"Yaşadığımız şehirde ve diğer büyük şehirlerde, kar, yetişkinlerin tek ortak düşmanı gibi. Onun adı anılınca, milli davalarda bile hemfikir olmayanlar, hemen ittifak kurabiliyor...
Kendinizi bir kar tanesinin yerine koyun.
Bir şehre yaklaşıyorsunuz.
Diyelim ki, İstanbul'a.
Tuz dolu yüzlerce kamyon sizi bekliyor.
Homurdanan insanlar, fazla mesaiye bırakılmış belediye işçileri, greyderler vs.
Siz olsanız gelir misiniz? O geliyor."
İki yıl önce aralık ayında sevgili İbrahim Tenekeci böyle yazmıştı.
O kar tanesi artık gelmiyor işte!
Vazgeçti. Kar bir yana, ülkenin batısına kış soğuğu bile gelmiyor.
Hepimizi haklı bir endişe sardı. Her zaman yüzümüzü güldürüp içimizi açan güzelim güneş daha fazla durmayıp gitse diye dua ediyoruz.
***
Zihnim bütün bunları bir işaret sayıyor! Hatırlayın, geçen kasım sıcaklıklar
6 C derecenin altına düşecek diye bütün tv'ler sırf heyecan olsun diye "
meteoroloji uyarıyor; şok soğuk geliyor" haberleri yapmıştı.
Her şeyin "
şok"una müptelayız ya...
Al sana "
şok bahar" işte! "Metropolde çamurdan, eziyetten başka bir anlam taşımıyor" diye sürekli şikâyet ettiğimiz kara şimdi şehre uğraması için yalvarmak üzereyiz; çünkü yağmurlar toprağı doyurmuyor,
kuraklık tehlikesini dindirmiyor.
Malum, "
havadan sudan konuşmak" boş laf sayılırdı.
Haydi şimdi de öyle sayın, bakalım...
Yapabilirseniz,
hafife alın!
Ben işime bakarım, deyin; havaya suya, iklime çevreye aldırmam, "
boş" işlerle uğraşmam deyin, diyebilirseniz.
***
Bu yazıyı yazmaya oturmadan az önce pencereyi açtım. Nasıl sıcak!

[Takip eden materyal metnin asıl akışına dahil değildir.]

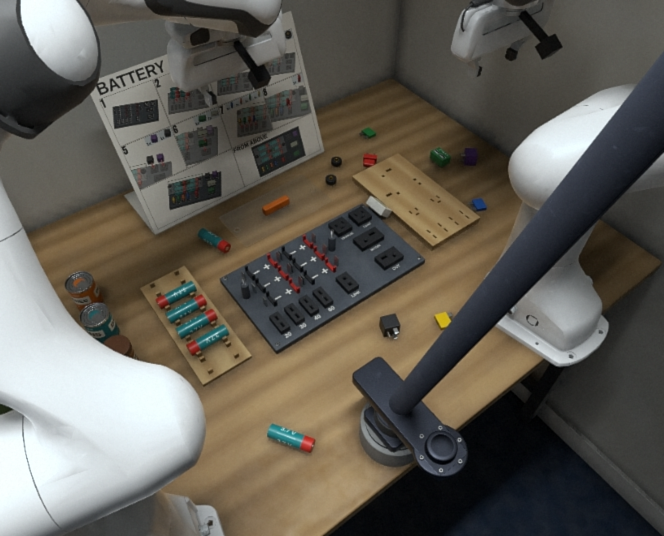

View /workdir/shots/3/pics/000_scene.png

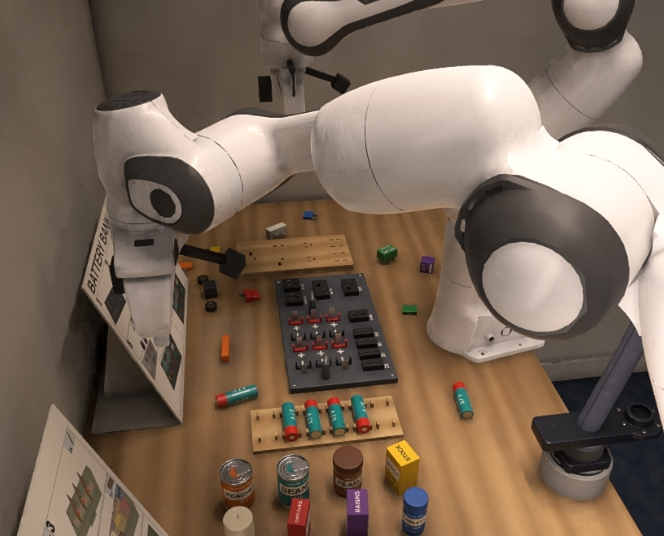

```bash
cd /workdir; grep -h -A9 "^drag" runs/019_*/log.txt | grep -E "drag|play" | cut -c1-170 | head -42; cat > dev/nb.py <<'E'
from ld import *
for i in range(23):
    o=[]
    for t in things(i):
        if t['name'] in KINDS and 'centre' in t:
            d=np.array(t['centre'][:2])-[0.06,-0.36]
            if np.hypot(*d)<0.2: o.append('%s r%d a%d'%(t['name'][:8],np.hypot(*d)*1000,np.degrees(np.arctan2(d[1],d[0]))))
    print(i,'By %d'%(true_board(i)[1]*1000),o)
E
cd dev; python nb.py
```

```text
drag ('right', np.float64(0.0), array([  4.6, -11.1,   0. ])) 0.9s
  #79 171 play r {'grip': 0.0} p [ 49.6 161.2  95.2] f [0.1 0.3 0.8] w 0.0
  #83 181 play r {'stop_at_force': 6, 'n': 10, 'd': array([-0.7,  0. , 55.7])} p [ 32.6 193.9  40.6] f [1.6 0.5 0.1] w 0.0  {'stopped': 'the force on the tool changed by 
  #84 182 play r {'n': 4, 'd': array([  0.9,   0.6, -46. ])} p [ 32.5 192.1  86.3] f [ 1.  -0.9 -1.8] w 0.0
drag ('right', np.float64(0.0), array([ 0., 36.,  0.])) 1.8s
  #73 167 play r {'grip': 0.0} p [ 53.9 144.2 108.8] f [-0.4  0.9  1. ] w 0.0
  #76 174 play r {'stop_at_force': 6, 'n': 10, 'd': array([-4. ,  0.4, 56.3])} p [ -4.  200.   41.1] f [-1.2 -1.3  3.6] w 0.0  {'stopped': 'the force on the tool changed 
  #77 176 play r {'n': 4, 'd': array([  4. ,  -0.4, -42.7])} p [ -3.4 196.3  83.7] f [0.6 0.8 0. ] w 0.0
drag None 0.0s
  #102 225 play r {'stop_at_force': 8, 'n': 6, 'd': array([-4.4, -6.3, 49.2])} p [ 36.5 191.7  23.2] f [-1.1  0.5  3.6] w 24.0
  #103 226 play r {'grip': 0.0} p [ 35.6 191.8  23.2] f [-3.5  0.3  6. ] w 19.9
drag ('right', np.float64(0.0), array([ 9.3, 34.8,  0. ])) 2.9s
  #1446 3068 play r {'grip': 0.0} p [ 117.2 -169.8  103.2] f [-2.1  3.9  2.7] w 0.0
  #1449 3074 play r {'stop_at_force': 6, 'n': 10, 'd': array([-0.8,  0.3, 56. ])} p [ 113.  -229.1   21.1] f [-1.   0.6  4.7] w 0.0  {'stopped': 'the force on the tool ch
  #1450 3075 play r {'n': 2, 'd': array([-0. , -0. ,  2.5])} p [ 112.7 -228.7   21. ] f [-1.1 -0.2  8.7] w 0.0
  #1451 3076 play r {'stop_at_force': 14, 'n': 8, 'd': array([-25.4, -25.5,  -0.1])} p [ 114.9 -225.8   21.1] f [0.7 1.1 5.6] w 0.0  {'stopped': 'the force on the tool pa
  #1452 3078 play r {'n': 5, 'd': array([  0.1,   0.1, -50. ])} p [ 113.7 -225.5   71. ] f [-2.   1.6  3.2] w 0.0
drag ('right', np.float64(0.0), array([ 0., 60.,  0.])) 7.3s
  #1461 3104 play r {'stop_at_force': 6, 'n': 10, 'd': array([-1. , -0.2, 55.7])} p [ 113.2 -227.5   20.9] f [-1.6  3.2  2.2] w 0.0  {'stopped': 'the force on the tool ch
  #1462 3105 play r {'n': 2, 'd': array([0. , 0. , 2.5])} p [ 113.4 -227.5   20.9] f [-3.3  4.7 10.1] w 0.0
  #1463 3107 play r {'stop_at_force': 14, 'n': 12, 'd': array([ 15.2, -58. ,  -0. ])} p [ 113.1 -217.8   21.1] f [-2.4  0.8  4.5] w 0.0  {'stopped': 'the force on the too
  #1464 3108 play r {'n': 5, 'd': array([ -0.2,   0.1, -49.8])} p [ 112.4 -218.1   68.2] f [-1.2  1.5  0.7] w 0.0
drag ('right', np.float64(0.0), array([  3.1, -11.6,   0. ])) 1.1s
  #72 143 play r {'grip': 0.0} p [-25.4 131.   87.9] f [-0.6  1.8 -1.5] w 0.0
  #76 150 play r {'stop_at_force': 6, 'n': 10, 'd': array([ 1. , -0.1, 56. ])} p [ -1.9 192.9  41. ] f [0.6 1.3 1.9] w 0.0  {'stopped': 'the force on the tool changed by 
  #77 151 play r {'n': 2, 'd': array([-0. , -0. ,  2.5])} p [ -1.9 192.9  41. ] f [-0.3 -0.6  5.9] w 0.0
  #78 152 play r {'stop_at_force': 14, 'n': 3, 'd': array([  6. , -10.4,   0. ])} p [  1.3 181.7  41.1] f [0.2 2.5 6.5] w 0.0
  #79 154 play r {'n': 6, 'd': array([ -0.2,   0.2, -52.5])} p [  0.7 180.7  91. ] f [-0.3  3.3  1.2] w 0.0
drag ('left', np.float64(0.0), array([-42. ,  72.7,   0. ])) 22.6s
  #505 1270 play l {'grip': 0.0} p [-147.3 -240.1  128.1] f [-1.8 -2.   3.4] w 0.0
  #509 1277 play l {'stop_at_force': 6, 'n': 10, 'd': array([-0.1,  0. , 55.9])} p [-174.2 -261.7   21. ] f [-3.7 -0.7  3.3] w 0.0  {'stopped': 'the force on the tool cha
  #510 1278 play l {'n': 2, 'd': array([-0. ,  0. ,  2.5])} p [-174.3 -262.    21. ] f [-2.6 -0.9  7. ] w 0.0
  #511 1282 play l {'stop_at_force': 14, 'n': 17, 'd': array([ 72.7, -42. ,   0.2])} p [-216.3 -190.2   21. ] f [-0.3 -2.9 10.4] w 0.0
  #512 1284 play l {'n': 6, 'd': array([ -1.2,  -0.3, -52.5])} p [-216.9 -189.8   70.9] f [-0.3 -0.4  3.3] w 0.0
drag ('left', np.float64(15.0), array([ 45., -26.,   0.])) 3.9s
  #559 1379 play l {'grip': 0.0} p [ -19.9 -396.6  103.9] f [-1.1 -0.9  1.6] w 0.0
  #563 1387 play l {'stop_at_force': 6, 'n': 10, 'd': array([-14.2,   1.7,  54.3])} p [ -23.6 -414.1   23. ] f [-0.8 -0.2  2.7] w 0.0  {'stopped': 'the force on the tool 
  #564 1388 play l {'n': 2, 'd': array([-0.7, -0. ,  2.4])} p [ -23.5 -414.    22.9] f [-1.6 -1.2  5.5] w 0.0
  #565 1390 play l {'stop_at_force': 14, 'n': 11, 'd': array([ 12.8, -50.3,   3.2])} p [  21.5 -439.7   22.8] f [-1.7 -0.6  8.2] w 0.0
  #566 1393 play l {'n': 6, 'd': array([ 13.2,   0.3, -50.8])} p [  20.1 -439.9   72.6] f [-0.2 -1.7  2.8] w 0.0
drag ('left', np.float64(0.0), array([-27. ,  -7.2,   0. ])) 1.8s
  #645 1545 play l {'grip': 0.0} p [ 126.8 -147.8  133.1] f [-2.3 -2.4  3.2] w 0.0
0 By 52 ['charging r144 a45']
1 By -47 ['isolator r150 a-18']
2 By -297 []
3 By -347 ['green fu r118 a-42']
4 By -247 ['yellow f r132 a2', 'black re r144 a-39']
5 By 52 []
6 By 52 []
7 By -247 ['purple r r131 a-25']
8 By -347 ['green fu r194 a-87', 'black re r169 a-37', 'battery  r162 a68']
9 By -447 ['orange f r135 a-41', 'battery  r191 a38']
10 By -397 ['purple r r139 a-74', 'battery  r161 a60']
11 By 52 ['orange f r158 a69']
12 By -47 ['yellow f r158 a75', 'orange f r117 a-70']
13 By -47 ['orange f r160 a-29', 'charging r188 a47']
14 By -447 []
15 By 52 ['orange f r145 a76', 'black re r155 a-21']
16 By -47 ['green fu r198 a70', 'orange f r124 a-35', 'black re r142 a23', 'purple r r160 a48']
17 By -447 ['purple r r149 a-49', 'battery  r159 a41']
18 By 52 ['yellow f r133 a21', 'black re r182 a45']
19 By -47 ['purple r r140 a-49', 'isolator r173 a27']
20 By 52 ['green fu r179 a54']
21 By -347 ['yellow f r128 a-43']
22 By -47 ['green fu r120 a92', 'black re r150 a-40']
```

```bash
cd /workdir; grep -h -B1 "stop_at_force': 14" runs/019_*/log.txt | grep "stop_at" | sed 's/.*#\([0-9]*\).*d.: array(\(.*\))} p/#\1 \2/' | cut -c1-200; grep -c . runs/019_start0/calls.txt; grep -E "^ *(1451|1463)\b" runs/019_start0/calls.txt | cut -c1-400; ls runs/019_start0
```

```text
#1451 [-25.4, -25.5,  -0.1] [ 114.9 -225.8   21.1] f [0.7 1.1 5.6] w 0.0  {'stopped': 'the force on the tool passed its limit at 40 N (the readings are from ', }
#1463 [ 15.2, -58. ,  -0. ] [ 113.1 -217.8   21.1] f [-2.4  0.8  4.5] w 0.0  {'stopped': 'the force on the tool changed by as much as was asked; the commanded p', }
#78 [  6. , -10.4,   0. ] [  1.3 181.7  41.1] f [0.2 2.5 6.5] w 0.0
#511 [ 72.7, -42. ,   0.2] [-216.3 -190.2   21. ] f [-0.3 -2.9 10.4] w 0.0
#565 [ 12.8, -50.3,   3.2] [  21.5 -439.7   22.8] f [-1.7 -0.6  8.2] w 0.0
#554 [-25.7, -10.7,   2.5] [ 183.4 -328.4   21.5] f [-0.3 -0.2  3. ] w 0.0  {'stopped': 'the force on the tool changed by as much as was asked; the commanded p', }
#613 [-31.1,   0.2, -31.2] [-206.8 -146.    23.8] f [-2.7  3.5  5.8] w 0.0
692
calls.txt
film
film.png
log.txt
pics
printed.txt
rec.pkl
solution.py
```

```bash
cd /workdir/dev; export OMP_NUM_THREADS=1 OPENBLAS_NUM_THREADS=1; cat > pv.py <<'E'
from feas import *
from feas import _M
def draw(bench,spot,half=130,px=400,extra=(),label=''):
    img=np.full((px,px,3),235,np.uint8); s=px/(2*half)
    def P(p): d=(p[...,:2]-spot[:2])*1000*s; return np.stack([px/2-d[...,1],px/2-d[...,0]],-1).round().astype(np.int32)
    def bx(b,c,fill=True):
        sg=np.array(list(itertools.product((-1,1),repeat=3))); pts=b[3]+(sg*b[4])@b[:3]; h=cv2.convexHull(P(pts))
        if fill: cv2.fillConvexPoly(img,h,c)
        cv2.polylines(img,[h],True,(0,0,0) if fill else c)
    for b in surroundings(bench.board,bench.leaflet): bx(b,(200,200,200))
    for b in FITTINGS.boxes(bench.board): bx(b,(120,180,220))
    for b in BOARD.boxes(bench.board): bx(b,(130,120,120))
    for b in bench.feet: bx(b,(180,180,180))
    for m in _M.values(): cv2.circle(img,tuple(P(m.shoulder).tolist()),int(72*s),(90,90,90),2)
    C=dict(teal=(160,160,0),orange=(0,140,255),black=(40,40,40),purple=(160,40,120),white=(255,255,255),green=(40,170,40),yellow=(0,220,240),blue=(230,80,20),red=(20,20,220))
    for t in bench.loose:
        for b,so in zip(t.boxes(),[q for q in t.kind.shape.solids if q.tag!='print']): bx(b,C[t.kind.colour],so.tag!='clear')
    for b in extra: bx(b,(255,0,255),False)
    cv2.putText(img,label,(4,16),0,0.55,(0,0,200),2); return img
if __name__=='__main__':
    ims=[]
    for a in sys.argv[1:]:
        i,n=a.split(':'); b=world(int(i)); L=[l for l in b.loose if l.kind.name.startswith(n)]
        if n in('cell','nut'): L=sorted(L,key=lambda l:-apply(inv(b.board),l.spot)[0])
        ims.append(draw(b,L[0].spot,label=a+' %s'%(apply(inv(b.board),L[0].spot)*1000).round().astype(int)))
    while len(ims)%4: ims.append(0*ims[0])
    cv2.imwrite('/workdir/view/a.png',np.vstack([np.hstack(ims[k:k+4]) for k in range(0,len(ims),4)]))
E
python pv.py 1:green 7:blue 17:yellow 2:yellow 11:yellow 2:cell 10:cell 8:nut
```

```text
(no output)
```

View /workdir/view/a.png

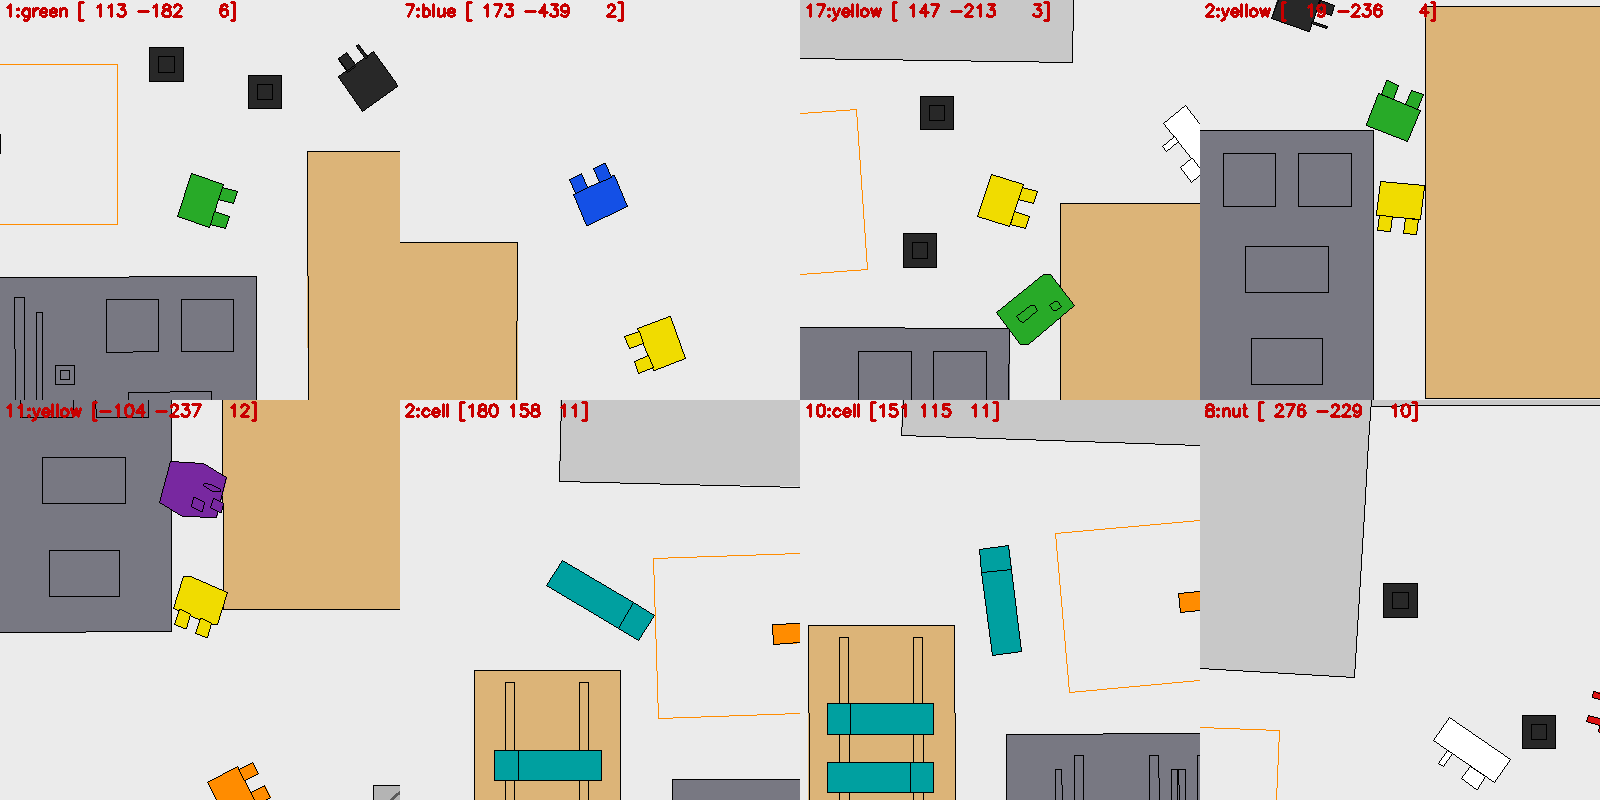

Söğüt ağacı hafiften havaya girip yeşillenmiş bile. Kediler sırtlarını sıcak toprağa yaslayıp geriniyorlar.
Geçen gün okudum; her yüz Amerikalıdan beşi "
kış depresyonu"ndan çekiyormuş.
Ağır bir keder duygusu ve içe kapanmayla başlayan bir depresyon bu. Amerikan medyasında bu rahatsızlığa karşı çareler öneren yazılar çıkıyor.
Gel de buruk biçimde gülümseme!
Çünkü
hani azıcık sulu kar yağsa, sevinçten zıplayacağız.